Paper No. 7
Presentation Time: 1:30 PM-5:30 PM
GROUNDWATER TRACING AS A MEANS TO COLLECT DATA FOR GROUNDWATER MODEL DESIGN AND CALIBRATION
DAVIES, Gareth J.
1,
KINCAID, Todd R.2, HAZLETT, Timothy J.
3, CONNOLLY, Kristie A.
2 and JABLONSKI, Jarrod M.
4, (1)Cambrian Ground Water Co, 109 Dixie Lane, Oak Ridge, TN 37830, (2)Hazlett-Kincaid, Inc, 204 South 7th Street, Akron, PA 17501, (3)Hazlett-Kincaid, Inc, 2012-A North Point Blvd, Tallahassee, FL 32308, (4)Global Underwater Explorers, 15 South Main Street, High Springs, FL 32643, kincaid@hazlett-kincaid.com
The Woodville Karst Plain of northwest Florida contains an extensive saturated conduit system with more than 60 km of mapped tunnels that connect a series of sinkholes to “karst windows” and large magnitude springs.
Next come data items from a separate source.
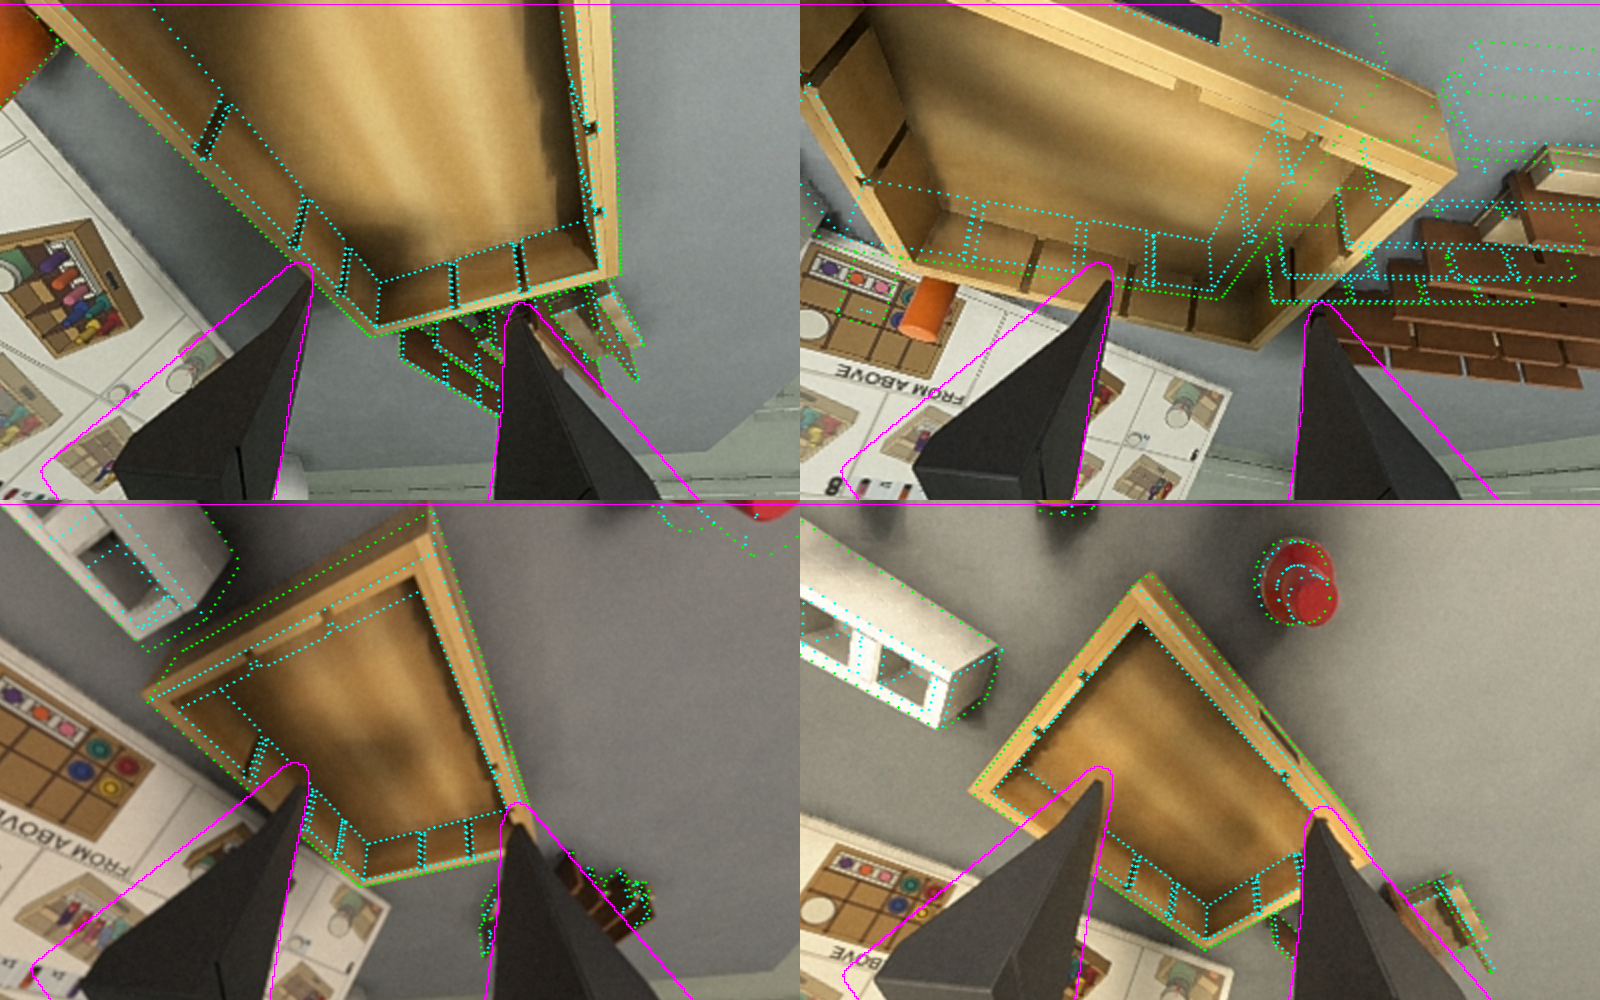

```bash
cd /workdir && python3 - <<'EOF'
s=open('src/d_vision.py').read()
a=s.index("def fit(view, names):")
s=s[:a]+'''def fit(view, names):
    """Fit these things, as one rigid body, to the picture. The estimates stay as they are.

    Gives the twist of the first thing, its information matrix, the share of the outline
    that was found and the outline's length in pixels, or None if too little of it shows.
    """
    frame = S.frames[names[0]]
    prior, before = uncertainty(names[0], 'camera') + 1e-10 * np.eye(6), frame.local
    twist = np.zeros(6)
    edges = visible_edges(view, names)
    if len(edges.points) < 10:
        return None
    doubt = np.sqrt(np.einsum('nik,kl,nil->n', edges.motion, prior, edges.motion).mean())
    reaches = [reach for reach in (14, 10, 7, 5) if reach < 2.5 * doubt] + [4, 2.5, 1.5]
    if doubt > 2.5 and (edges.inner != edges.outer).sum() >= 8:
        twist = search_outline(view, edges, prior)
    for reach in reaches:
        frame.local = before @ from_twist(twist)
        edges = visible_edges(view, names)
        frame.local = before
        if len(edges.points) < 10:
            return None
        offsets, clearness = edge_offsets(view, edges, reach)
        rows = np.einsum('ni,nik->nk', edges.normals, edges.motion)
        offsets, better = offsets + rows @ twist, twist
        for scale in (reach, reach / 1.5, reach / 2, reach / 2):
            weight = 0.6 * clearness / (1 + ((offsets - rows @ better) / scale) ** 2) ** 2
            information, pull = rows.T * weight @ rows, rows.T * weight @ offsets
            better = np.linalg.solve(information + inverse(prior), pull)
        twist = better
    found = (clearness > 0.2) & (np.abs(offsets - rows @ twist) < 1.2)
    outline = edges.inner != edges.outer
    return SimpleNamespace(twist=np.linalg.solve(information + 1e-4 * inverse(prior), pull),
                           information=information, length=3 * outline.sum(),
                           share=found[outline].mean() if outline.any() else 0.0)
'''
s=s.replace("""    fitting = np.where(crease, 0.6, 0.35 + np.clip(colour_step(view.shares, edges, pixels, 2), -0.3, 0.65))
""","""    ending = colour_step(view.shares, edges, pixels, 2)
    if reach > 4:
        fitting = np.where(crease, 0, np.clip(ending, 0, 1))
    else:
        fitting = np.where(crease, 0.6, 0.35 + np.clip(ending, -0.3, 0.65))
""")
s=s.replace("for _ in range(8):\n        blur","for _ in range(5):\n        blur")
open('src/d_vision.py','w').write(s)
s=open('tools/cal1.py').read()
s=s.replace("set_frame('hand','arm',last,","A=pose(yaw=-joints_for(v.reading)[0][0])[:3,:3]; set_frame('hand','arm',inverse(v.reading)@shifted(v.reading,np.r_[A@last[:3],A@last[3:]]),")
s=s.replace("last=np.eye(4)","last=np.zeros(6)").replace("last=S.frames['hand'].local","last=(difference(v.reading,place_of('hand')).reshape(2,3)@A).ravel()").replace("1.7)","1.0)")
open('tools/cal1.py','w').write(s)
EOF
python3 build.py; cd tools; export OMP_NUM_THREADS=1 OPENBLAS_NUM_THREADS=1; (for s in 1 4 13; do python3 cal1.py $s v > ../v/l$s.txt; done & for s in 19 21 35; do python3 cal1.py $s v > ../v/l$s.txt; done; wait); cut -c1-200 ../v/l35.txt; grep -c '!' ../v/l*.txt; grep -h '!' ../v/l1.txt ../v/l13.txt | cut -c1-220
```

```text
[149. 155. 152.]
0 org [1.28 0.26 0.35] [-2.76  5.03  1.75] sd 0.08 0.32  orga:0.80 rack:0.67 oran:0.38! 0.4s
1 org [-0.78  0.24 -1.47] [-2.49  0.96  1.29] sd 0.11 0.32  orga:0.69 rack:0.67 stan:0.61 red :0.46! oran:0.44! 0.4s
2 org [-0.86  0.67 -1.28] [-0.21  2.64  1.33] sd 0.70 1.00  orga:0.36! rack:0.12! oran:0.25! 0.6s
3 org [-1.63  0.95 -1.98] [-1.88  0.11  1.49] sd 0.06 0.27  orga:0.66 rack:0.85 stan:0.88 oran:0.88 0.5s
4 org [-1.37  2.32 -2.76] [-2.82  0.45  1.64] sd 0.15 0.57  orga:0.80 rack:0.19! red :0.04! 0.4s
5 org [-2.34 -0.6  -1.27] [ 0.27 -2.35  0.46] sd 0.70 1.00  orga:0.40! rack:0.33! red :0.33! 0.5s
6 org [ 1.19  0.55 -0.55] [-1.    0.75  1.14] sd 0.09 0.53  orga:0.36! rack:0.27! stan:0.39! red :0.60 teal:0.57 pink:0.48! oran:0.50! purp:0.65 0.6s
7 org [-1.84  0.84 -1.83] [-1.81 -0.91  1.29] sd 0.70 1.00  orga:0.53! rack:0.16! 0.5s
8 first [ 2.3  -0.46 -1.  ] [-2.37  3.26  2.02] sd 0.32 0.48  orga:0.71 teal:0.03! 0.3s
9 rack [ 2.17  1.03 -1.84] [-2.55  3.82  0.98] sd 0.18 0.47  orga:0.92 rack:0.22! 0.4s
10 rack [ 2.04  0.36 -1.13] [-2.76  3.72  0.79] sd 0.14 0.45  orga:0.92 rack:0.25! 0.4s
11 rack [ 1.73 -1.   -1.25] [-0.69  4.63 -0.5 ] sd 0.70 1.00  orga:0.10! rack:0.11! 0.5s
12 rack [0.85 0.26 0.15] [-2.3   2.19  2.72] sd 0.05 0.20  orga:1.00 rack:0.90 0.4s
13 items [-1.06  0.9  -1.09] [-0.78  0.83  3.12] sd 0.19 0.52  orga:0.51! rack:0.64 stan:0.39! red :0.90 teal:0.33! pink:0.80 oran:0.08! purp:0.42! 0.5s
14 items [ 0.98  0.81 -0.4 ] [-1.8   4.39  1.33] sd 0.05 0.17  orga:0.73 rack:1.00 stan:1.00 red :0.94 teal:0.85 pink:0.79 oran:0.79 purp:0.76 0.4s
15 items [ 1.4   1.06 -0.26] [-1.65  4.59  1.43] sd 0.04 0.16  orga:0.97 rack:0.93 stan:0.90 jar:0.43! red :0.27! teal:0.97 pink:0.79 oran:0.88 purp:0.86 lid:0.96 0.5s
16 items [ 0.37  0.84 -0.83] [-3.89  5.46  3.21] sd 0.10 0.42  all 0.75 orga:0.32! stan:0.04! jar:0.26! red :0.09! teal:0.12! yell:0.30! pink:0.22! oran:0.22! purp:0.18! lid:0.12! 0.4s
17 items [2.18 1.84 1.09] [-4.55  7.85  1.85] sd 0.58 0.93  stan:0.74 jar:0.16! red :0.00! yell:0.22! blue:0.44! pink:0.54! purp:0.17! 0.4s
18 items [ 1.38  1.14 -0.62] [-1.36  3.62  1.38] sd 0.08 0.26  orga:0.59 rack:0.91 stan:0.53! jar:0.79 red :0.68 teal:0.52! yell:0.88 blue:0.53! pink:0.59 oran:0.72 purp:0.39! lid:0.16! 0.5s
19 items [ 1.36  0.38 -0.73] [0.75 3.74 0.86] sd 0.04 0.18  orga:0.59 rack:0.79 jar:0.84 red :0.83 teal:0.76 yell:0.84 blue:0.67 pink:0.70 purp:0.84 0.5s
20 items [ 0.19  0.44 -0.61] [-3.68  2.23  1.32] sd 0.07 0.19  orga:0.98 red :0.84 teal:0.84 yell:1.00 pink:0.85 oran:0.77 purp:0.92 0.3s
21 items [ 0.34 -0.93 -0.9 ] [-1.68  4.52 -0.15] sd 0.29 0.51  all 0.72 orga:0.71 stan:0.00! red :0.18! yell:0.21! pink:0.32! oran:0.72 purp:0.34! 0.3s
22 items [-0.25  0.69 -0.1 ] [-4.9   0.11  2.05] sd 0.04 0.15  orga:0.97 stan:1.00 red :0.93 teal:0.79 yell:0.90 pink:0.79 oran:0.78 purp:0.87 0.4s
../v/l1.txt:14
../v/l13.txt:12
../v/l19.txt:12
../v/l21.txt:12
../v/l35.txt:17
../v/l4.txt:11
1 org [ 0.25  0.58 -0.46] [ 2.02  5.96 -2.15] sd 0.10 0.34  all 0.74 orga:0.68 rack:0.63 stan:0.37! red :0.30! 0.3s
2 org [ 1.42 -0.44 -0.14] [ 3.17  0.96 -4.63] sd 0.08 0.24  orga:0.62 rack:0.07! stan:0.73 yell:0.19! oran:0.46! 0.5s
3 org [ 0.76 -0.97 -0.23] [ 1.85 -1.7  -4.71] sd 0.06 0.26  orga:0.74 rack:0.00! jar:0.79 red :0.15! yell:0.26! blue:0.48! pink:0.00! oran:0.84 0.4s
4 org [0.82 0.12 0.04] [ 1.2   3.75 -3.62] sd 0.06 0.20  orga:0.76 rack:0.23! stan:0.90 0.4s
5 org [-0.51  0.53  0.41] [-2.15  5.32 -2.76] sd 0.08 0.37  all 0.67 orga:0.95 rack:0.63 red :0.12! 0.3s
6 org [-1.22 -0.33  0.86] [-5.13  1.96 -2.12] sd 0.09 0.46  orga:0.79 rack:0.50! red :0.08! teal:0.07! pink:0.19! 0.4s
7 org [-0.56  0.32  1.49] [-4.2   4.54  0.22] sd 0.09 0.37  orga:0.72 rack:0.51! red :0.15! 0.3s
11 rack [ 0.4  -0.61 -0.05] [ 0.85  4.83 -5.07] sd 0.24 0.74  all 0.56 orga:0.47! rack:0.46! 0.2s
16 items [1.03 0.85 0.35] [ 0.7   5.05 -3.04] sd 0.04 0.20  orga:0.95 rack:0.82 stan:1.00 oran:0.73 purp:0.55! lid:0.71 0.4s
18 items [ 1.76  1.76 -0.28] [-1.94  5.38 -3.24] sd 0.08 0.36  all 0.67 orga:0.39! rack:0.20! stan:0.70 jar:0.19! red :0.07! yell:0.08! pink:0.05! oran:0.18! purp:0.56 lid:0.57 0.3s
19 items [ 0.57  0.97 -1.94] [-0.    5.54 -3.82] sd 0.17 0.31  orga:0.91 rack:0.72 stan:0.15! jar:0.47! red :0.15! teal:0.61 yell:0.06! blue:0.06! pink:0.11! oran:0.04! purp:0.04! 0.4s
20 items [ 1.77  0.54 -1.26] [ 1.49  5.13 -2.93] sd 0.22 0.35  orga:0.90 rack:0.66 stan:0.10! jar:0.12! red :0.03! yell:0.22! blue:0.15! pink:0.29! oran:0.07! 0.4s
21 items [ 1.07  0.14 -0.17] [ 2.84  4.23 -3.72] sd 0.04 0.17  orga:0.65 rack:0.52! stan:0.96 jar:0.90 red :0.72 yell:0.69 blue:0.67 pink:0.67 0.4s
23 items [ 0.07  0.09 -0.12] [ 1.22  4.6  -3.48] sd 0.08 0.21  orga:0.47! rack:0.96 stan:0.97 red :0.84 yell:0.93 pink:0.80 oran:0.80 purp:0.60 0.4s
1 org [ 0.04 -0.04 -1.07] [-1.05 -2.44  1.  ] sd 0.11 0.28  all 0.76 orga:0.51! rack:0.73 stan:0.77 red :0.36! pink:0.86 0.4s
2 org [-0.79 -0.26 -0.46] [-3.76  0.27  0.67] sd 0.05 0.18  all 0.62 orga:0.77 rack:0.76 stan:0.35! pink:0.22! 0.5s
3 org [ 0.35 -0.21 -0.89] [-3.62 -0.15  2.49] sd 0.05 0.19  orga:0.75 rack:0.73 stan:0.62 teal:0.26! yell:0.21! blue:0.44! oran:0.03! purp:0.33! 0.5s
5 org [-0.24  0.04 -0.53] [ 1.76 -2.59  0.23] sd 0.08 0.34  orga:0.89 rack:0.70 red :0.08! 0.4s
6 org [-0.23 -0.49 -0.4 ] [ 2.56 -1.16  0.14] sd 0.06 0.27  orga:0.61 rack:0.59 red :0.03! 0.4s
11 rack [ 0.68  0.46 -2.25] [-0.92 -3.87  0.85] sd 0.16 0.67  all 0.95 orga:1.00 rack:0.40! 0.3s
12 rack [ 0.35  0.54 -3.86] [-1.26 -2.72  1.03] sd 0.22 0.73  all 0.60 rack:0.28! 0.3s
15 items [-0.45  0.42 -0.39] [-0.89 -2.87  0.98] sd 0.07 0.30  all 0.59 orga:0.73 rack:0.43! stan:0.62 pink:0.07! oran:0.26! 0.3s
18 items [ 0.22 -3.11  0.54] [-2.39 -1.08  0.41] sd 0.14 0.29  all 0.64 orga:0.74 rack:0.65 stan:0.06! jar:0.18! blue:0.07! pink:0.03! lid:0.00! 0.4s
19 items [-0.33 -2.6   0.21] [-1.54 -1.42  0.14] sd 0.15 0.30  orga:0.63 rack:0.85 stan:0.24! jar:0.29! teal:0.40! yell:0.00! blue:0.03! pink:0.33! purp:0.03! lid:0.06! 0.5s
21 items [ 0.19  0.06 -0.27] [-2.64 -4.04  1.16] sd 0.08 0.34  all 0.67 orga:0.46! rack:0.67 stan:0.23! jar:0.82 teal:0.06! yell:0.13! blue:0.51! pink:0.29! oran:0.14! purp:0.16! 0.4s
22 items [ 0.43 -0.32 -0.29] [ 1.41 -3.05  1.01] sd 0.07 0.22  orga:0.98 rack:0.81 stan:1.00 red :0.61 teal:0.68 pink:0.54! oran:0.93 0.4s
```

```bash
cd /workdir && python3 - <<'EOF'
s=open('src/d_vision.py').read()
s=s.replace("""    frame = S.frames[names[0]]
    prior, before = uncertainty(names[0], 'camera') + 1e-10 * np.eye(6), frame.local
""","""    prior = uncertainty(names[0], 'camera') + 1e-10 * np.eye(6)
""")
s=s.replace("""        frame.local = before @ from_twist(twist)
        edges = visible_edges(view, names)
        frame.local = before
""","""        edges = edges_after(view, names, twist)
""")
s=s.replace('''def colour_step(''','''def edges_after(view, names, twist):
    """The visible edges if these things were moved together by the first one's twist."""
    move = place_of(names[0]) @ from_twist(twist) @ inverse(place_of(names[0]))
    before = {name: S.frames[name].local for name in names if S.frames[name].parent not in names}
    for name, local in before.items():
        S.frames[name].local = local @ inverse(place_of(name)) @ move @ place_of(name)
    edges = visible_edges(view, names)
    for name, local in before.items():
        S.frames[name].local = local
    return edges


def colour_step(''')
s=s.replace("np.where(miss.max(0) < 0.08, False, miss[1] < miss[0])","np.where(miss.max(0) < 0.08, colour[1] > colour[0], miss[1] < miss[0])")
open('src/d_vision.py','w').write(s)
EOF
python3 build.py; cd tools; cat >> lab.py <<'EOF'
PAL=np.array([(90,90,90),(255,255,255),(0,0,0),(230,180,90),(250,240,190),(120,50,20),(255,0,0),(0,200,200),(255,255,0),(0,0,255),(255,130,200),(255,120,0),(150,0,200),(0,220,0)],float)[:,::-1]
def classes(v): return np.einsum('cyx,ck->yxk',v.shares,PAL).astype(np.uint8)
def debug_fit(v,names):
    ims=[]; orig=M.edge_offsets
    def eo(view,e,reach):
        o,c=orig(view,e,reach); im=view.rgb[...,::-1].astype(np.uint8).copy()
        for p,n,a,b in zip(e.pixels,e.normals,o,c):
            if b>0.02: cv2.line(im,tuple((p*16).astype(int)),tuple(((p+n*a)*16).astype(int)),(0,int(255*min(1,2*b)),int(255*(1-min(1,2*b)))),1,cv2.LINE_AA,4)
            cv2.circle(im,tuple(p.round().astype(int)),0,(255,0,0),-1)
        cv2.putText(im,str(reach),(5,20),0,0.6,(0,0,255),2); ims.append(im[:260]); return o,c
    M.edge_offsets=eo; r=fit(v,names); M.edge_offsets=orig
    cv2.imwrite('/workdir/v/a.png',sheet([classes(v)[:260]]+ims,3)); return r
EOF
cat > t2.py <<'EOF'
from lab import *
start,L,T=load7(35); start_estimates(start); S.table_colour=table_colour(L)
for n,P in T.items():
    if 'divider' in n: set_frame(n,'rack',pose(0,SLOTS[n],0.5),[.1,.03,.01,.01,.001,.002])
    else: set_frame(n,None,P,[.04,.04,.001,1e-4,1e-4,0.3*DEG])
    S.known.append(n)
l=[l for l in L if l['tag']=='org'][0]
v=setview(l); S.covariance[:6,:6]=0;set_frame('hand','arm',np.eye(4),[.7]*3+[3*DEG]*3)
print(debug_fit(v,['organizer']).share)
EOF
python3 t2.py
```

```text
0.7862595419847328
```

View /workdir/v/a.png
The contribution zone for this system extends from north of Tallahassee to the Spring Creek springs on the Gulf Coast. This type of aquifer is best characterized as a dual or triple porosity system consisting of matrix, conduits, and possibly fractures. In such systems, groundwater velocities can span more than 30 orders of magnitude; more than 97% of the flow is typically through the conduits; and more than 95% of the storage is in the matrix. Groundwater protection efforts in north Florida are focusing on groundwater modeling as a means of delineating vulnerability zones however these efforts are met with significant challenges because of the dual porosity nature of the aquifer.
To help address this problem, artificial tracers were used to calculate groundwater velocities in the conduits over distances of approximately 300 and 2600 m. Both traces revealed groundwater velocities of between 0.02 and 0.03 m/s, Reynolds Numbers of 105, and nearly identical standardized breakthrough curves. When compared to natural tracer data such as from CFCs, tritium, or tritium/helium-3, which have revealed groundwater ages on the order of decades, these data indicate that the groundwater ages must be a composite of very old water from the aquifer matrix and very young water from the dissolved conduits. Effective groundwater modeling efforts in karst aquifers must, therefore, not rely on composite age dates for travel-time calibration/validation because they do not accurately represent conduit residence times. It is imperative that model designs honor the dual/triple permeability nature of the aquifer using travel-time data collected from the conduits and matrix and/or fracture permeability data collected from other testing methods.